Samedi 21 juillet 2012

Interview de Gilles Munier (7 Jours  – Rennes – 21/7/12)

Deux livres du Rennais Gilles Munier viennent d’être republiés aux Editions Encre d’Orient : « Les Espions de l’or noir » et « Zabiba et le roi », un roman de Saddam Hussein dont l’acteur Sacha Baron Cohen s’est inspiré pour « Le dictateur », son dernier film burlesque. Gilles Munier qui s’est rendu l’an dernier en Libye et en Syrie, porte un regard critique sur les événements qui secouent les pays arabes et sur le jeu des Occidentaux.

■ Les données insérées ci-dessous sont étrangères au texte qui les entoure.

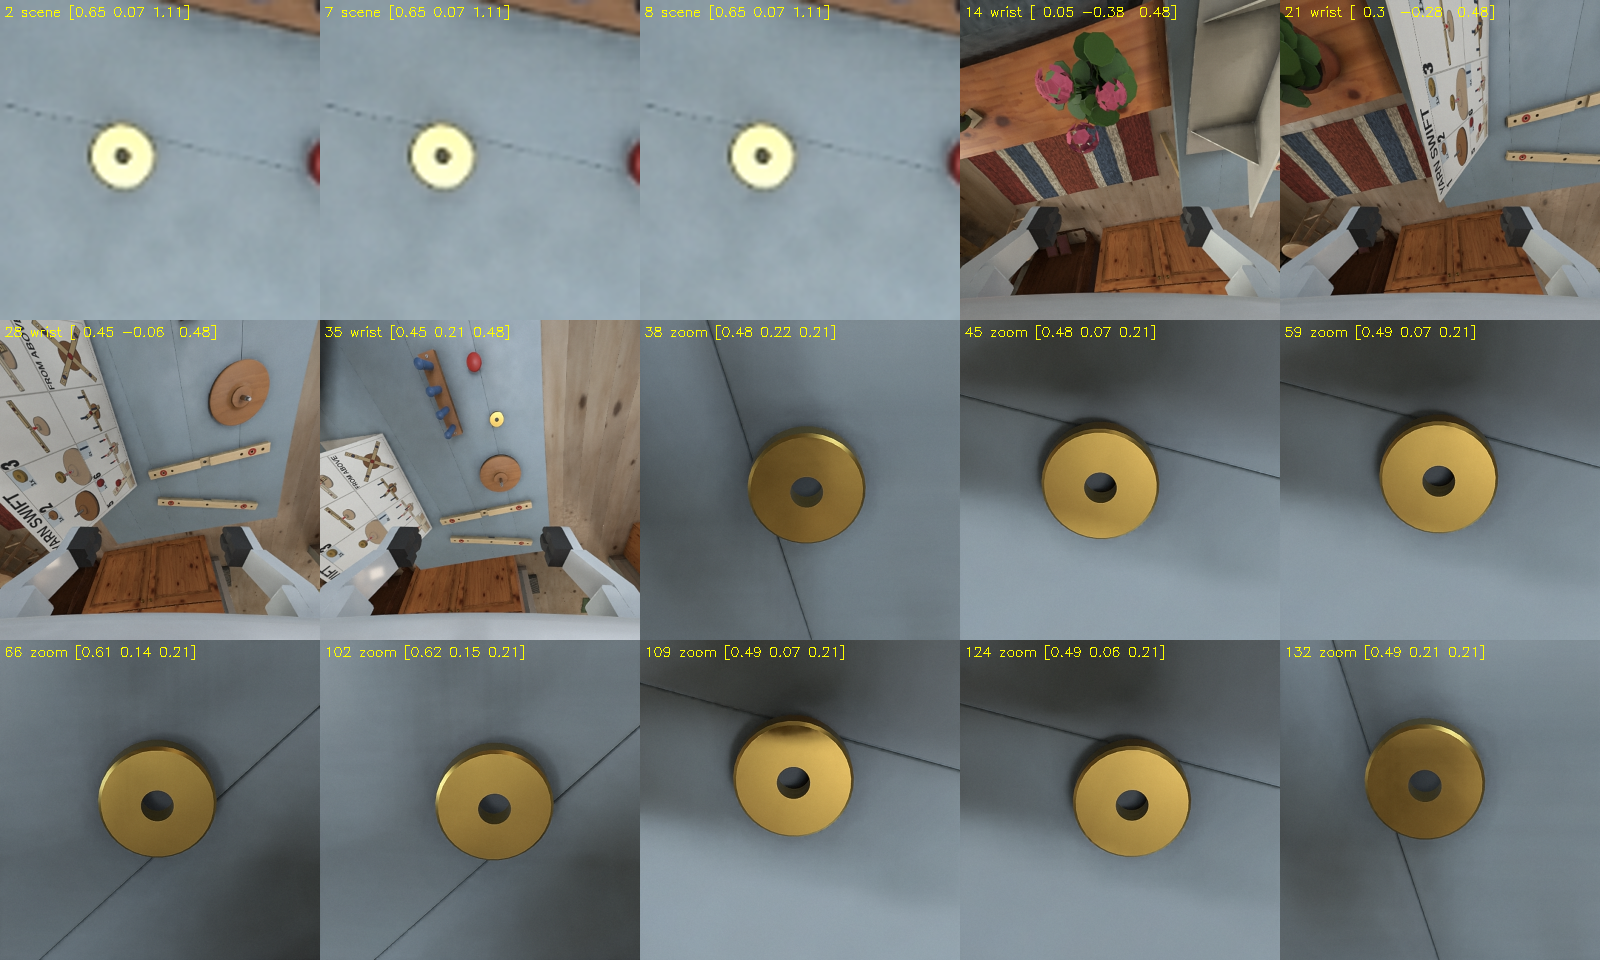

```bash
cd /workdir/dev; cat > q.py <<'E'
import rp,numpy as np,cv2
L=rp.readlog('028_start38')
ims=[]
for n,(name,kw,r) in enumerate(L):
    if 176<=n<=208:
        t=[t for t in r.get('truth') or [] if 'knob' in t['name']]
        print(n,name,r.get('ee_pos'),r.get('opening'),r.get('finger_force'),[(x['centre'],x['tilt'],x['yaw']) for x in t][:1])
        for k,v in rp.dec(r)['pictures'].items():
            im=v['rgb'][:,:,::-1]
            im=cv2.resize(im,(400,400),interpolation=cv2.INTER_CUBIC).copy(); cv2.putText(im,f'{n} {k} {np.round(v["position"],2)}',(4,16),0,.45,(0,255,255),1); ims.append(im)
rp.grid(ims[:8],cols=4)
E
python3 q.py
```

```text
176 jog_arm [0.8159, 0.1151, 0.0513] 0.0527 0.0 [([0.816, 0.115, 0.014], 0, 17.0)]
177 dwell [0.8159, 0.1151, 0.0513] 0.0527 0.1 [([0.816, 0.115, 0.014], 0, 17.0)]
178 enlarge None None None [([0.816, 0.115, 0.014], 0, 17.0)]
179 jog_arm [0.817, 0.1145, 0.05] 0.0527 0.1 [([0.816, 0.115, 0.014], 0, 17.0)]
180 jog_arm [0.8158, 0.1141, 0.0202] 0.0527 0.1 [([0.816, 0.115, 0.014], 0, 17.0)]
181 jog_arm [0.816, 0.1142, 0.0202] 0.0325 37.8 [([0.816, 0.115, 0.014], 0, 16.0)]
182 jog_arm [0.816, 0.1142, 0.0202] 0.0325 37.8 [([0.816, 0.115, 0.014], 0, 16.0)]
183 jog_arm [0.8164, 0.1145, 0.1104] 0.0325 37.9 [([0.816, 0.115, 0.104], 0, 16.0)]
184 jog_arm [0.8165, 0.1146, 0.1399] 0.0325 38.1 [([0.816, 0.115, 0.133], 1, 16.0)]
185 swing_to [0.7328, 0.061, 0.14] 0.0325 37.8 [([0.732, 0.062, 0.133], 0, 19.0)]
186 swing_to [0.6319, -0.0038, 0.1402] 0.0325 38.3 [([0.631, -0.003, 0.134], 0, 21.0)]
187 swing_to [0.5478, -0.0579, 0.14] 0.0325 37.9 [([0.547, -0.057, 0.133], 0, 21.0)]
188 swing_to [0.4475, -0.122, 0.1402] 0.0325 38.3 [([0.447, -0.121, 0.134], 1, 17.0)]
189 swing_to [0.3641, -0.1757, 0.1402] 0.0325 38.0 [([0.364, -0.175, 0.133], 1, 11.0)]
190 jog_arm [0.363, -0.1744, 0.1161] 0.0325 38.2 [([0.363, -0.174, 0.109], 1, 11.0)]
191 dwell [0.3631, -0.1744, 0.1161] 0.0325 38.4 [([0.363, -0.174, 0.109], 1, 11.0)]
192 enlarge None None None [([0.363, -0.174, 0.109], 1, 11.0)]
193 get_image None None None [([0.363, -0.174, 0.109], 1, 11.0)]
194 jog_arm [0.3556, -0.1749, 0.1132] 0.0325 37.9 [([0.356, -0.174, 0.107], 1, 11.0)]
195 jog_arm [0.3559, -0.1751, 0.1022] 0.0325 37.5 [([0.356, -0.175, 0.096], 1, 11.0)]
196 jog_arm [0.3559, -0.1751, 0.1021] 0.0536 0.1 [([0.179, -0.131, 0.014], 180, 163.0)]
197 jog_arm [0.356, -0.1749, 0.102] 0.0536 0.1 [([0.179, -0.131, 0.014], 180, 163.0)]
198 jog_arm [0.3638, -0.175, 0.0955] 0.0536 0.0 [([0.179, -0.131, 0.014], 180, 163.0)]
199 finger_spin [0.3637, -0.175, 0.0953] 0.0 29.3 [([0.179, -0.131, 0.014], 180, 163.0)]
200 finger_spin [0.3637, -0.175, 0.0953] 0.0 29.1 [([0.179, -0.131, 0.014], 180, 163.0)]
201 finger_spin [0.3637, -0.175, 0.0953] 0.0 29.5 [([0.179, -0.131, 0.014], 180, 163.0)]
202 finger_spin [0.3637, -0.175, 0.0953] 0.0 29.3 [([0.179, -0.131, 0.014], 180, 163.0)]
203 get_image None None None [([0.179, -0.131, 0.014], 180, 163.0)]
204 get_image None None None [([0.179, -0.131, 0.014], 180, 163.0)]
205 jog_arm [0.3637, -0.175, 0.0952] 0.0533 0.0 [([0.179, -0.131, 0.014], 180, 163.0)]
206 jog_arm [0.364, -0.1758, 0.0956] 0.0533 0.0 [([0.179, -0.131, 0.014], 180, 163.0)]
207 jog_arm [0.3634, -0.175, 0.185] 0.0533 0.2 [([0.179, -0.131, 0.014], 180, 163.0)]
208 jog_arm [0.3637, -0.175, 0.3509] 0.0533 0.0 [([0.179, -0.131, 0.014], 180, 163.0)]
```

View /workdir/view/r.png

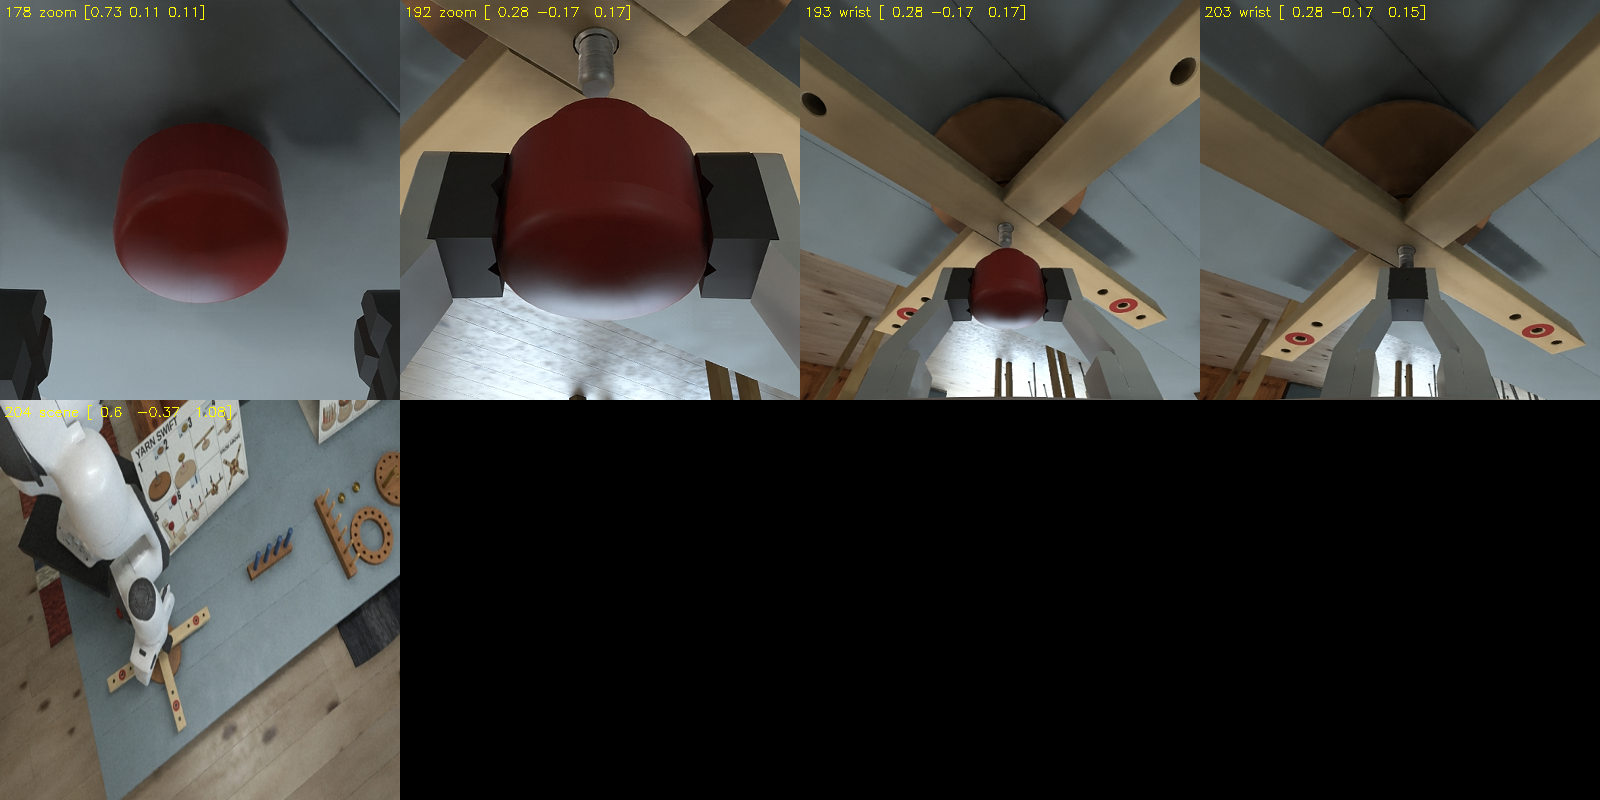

7 Jours : Une guerre civile ensanglante la Syrie depuis 16 mois. Rien ne semble pouvoir y mettre un terme. En France, Laurent Fabius poursuit en la développant la politique interventionniste d’Alain Juppé dans ce pays. Fallait-il s’y attendre ?

Gilles Munier : Oui, car la Syrie est considérée par l’Otan comme faisant encore un peu partie du giron français. La marge de manœuvre de la France y est donc, pour des raisons historiques, plus grande qu’ailleurs où les Etats-Unis imposent leurs desideratas. Il ne faut pas oublier que ce pays a longtemps été appelé la « France d’Orient », et pas seulement du temps des croisades. Le souvenir laissé par la France en Syrie après la 1ère Guerre mondiale n’est pas très glorieux. La IIIème République y réprimait violemment les nationalistes hostiles à l’occupation de leur pays décidée par la SDN, l’ONU de l’époque. Deux bombardements de Damas, en 1925 et 1926, firent respectivement 1500 et 5000 morts… La Syrie s’est retrouvée un temps partitionnée en entités confessionnelles et ethniques… ce qui risque d’advenir si la guerre civile actuelle dégénère.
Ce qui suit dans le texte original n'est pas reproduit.